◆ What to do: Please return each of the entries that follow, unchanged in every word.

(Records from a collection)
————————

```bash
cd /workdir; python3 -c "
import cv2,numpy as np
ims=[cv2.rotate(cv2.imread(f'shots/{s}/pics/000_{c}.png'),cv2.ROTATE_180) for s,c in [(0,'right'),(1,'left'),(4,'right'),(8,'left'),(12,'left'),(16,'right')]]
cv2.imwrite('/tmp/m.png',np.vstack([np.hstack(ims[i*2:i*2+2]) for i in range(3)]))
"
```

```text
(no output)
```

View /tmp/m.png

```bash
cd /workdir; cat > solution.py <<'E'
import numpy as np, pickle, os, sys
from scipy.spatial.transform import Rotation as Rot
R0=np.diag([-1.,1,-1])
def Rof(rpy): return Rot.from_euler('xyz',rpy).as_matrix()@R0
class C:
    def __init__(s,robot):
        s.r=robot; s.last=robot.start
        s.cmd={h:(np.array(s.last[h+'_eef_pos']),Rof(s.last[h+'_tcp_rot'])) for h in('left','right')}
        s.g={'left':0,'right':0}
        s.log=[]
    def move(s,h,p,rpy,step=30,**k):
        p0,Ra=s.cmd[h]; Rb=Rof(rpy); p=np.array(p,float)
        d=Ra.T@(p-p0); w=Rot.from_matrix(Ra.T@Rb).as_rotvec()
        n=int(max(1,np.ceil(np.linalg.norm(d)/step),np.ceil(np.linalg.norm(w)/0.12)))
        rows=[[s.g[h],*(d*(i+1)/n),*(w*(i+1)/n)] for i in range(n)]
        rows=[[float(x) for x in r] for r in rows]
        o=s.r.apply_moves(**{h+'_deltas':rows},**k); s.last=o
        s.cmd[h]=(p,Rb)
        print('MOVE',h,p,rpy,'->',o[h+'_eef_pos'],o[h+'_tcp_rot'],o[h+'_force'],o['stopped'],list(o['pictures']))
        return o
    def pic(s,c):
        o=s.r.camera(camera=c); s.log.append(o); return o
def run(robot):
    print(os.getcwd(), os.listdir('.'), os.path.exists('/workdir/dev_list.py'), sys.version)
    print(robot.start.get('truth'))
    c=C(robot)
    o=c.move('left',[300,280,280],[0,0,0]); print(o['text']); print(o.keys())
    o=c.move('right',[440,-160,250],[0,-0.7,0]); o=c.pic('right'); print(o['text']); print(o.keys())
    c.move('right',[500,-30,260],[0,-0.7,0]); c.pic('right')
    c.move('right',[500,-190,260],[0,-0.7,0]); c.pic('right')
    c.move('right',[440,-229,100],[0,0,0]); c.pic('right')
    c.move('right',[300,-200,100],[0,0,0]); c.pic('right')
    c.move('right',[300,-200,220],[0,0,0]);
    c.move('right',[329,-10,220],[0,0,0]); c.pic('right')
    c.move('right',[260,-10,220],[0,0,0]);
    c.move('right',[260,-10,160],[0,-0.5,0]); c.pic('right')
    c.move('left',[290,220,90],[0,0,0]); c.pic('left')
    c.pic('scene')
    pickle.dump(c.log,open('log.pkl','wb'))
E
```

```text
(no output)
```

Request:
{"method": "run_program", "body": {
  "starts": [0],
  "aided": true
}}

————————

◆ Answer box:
```bash
cd /workdir; python3 -c "
import cv2,numpy as np
ims=[cv2.rotate(cv2.imread(f'shots/{s}/pics/000_{c}.png'),cv2.ROTATE_180) for s,c in [(0,'right'),(1,'left'),(4,'right'),(8,'left'),(12,'left'),(16,'right')]]
cv2.imwrite('/tmp/m.png',np.vstack([np.hstack(ims[i*2:i*2+2]) for i in range(3)]))
"
```

```text
(no output)
```

View /tmp/m.png

```bash
cd /workdir; cat > solution.py <<'E'
import numpy as np, pickle, os, sys
from scipy.spatial.transform import Rotation as Rot
R0=np.diag([-1.,1,-1])
def Rof(rpy): return Rot.from_euler('xyz',rpy).as_matrix()@R0
class C:
    def __init__(s,robot):
        s.r=robot; s.last=robot.start
        s.cmd={h:(np.array(s.last[h+'_eef_pos']),Rof(s.last[h+'_tcp_rot'])) for h in('left','right')}
        s.g={'left':0,'right':0}
        s.log=[]
    def move(s,h,p,rpy,step=30,**k):
        p0,Ra=s.cmd[h]; Rb=Rof(rpy); p=np.array(p,float)
        d=Ra.T@(p-p0); w=Rot.from_matrix(Ra.T@Rb).as_rotvec()
        n=int(max(1,np.ceil(np.linalg.norm(d)/step),np.ceil(np.linalg.norm(w)/0.12)))
        rows=[[s.g[h],*(d*(i+1)/n),*(w*(i+1)/n)] for i in range(n)]
        rows=[[float(x) for x in r] for r in rows]
        o=s.r.apply_moves(**{h+'_deltas':rows},**k); s.last=o
        s.cmd[h]=(p,Rb)
        print('MOVE',h,p,rpy,'->',o[h+'_eef_pos'],o[h+'_tcp_rot'],o[h+'_force'],o['stopped'],list(o['pictures']))
        return o
    def pic(s,c):
        o=s.r.camera(camera=c); s.log.append(o); return o
def run(robot):
    print(os.getcwd(), os.listdir('.'), os.path.exists('/workdir/dev_list.py'), sys.version)
    print(robot.start.get('truth'))
    c=C(robot)
    o=c.move('left',[300,280,280],[0,0,0]); print(o['text']); print(o.keys())
    o=c.move('right',[440,-160,250],[0,-0.7,0]); o=c.pic('right'); print(o['text']); print(o.keys())
    c.move('right',[500,-30,260],[0,-0.7,0]); c.pic('right')
    c.move('right',[500,-190,260],[0,-0.7,0]); c.pic('right')
    c.move('right',[440,-229,100],[0,0,0]); c.pic('right')
    c.move('right',[300,-200,100],[0,0,0]); c.pic('right')
    c.move('right',[300,-200,220],[0,0,0]);
    c.move('right',[329,-10,220],[0,0,0]); c.pic('right')
    c.move('right',[260,-10,220],[0,0,0]);
    c.move('right',[260,-10,160],[0,-0.5,0]); c.pic('right')
    c.move('left',[290,220,90],[0,0,0]); c.pic('left')
    c.pic('scene')
    pickle.dump(c.log,open('log.pkl','wb'))
E
```

```text
(no output)
```

Request:
{"method": "run_program", "body": {
  "starts": [0],
  "aided": true
}}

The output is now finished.